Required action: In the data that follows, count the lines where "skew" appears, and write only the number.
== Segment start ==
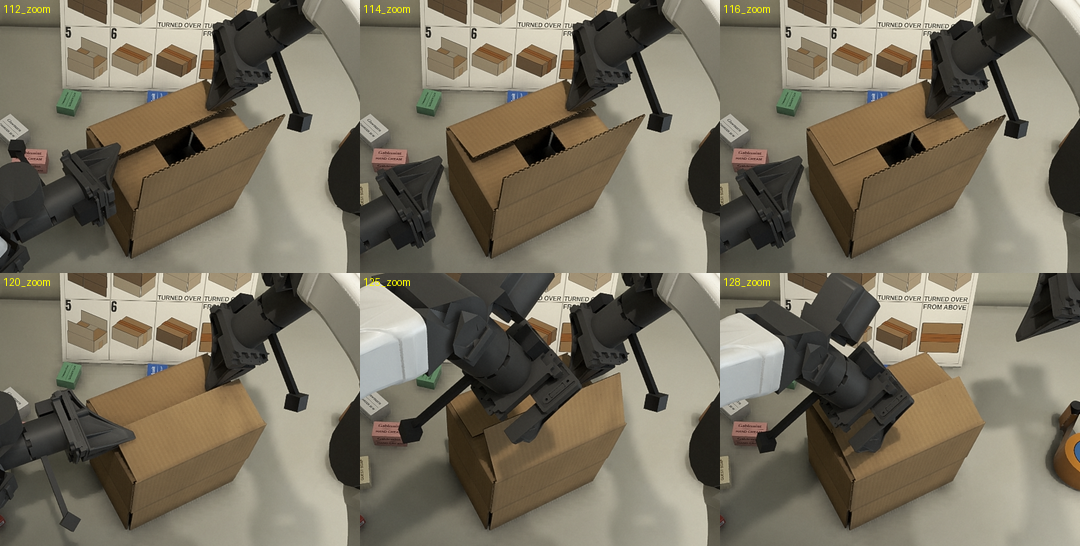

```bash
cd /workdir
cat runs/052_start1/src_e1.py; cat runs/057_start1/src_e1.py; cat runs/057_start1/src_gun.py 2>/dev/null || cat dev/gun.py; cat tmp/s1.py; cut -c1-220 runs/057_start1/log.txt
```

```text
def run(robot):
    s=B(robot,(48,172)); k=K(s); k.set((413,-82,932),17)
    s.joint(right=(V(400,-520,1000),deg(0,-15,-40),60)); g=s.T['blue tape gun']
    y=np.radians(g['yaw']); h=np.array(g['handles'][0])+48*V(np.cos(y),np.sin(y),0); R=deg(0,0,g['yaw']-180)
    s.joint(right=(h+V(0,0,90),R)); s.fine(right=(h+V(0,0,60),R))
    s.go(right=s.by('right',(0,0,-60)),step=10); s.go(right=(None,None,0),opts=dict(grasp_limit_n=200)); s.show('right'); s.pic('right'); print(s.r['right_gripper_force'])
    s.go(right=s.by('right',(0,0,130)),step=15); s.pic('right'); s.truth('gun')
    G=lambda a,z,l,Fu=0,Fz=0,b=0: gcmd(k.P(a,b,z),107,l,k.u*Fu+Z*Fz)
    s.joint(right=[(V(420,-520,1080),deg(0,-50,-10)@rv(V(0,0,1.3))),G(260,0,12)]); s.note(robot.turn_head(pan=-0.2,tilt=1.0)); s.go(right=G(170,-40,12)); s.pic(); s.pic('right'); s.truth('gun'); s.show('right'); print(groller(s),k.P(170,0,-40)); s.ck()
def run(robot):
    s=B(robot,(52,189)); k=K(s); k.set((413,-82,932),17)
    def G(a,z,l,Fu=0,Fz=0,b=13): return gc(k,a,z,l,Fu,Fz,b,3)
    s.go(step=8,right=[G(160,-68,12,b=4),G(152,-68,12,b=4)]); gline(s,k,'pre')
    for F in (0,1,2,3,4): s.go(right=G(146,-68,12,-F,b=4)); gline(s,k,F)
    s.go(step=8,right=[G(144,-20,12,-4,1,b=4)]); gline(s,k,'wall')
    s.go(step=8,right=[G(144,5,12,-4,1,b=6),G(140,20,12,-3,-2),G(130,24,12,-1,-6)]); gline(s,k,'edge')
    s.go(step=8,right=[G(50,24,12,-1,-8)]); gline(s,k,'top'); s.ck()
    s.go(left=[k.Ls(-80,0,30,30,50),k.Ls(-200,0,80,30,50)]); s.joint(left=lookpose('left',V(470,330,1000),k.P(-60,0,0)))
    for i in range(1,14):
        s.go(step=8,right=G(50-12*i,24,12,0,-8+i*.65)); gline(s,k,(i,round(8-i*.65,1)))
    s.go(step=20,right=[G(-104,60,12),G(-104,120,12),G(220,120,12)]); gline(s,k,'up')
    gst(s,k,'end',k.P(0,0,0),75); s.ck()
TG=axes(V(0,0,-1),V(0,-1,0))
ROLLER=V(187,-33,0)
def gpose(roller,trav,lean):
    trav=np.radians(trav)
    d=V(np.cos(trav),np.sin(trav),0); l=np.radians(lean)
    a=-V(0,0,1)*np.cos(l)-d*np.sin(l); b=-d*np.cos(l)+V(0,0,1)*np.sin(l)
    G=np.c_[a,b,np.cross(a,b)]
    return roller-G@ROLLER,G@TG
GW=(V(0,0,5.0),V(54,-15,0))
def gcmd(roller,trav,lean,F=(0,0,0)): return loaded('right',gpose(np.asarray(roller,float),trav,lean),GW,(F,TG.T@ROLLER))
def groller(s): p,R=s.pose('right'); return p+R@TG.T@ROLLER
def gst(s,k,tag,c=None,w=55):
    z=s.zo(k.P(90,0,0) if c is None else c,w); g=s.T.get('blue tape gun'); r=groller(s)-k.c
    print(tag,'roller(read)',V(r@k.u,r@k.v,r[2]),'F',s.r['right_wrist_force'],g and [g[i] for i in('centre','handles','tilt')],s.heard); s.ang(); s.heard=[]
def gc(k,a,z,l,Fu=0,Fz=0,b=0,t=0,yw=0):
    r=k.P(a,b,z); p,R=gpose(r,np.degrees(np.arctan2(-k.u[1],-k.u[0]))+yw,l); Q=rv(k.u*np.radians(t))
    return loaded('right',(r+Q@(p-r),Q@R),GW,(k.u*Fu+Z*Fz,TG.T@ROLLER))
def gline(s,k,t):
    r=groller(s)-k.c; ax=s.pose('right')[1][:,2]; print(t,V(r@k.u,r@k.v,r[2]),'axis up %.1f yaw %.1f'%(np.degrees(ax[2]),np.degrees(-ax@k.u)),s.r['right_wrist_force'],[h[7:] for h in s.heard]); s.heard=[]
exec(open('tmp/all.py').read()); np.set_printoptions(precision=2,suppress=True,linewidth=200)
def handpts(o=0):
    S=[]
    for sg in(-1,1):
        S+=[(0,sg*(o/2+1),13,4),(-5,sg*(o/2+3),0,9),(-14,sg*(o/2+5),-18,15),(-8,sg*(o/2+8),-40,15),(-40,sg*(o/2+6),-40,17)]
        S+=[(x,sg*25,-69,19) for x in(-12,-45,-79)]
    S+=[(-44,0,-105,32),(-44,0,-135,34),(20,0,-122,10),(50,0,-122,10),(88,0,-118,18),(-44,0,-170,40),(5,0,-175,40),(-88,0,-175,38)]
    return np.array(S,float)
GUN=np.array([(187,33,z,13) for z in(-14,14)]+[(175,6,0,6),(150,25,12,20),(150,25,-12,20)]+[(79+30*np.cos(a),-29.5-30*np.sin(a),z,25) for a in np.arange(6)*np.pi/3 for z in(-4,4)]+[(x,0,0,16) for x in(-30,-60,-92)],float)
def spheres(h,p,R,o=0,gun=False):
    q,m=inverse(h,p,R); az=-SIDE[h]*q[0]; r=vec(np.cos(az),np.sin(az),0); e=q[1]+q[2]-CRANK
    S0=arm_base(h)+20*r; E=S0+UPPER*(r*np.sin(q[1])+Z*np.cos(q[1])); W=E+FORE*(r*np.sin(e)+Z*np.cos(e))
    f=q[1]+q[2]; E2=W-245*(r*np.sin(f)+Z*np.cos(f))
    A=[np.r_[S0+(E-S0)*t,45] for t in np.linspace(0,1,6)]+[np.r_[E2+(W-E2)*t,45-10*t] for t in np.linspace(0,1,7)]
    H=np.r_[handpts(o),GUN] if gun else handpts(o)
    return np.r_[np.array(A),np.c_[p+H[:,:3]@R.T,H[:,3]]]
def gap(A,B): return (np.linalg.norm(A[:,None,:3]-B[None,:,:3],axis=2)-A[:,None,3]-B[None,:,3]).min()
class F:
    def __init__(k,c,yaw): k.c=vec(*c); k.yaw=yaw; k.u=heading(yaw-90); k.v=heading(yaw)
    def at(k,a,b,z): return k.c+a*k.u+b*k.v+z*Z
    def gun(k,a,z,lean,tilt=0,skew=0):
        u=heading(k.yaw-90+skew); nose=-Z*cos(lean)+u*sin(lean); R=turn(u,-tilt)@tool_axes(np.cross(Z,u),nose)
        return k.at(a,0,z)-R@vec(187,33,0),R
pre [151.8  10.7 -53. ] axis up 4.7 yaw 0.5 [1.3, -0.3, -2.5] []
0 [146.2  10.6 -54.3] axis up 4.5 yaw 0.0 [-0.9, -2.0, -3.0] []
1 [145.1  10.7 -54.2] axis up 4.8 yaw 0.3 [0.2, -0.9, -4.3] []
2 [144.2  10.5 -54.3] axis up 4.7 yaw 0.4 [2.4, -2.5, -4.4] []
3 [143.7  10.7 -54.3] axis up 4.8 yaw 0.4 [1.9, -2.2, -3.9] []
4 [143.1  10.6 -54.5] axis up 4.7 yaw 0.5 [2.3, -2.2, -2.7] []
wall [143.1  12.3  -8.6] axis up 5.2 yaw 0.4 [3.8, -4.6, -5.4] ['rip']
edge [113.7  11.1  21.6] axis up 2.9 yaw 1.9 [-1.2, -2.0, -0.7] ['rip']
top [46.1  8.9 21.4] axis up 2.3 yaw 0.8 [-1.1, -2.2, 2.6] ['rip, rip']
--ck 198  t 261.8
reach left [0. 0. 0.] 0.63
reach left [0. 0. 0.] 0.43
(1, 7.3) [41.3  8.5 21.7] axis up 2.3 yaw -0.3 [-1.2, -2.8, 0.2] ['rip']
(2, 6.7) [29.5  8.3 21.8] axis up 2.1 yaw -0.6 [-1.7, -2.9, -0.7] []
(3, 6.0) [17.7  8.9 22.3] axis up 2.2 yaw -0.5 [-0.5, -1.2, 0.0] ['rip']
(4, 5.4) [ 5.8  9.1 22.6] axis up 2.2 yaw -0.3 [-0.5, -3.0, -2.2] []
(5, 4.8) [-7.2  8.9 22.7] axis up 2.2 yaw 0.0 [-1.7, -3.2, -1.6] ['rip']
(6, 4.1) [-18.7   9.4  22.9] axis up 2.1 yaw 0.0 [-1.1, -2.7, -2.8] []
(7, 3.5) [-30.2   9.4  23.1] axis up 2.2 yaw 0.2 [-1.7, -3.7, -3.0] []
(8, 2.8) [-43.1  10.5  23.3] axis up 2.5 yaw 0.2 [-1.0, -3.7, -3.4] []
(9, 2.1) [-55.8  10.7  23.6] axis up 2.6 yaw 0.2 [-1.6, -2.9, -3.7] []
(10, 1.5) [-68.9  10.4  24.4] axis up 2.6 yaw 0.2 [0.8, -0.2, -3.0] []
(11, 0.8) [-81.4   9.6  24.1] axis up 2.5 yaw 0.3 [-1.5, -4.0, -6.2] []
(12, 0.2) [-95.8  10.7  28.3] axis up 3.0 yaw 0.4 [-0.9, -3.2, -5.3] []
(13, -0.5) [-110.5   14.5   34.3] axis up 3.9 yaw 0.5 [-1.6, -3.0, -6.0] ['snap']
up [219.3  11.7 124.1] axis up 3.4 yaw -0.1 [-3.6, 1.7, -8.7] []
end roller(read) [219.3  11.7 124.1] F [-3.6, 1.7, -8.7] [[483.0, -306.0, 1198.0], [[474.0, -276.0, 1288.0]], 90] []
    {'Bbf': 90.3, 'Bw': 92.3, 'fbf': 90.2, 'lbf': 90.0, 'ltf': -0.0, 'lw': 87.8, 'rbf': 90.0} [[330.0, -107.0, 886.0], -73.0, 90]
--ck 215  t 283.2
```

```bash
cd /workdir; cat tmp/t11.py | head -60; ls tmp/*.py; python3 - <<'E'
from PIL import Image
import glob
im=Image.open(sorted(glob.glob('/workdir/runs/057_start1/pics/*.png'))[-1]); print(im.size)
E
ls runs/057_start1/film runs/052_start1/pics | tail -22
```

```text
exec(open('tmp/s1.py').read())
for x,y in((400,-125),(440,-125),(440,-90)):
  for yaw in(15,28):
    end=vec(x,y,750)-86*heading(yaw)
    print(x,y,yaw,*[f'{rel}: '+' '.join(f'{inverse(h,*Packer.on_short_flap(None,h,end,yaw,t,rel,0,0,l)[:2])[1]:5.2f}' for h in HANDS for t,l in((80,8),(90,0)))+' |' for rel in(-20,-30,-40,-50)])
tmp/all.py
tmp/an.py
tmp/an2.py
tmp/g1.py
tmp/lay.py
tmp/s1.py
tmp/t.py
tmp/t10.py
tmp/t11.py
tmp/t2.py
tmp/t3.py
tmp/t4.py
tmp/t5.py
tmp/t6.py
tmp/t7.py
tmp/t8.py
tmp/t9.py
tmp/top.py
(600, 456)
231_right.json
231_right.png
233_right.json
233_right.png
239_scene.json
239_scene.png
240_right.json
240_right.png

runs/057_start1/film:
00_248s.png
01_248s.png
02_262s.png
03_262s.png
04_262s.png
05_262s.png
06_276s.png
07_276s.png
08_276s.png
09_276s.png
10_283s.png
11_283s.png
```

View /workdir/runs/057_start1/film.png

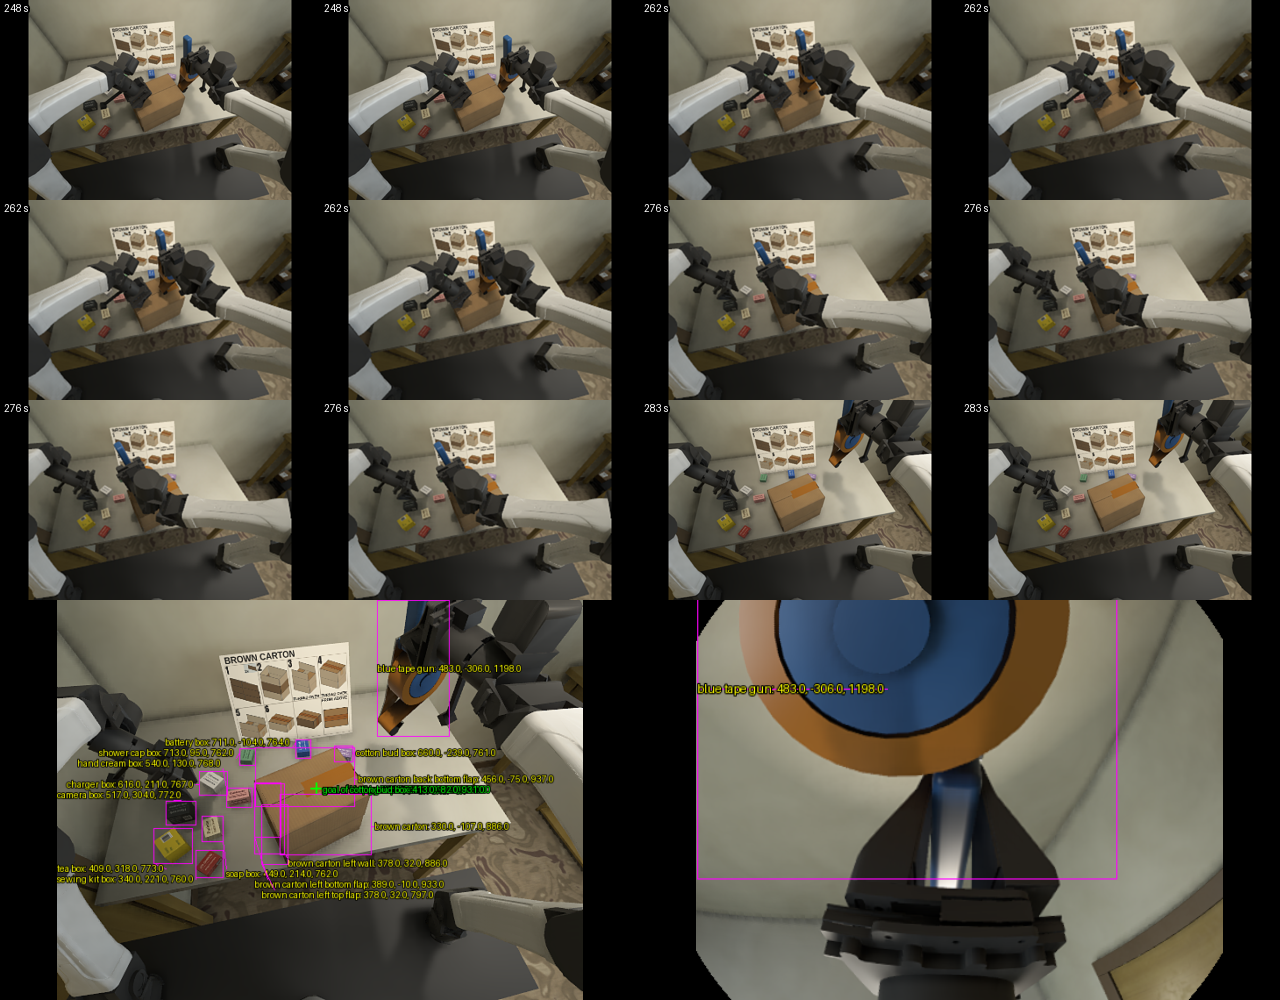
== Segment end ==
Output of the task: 2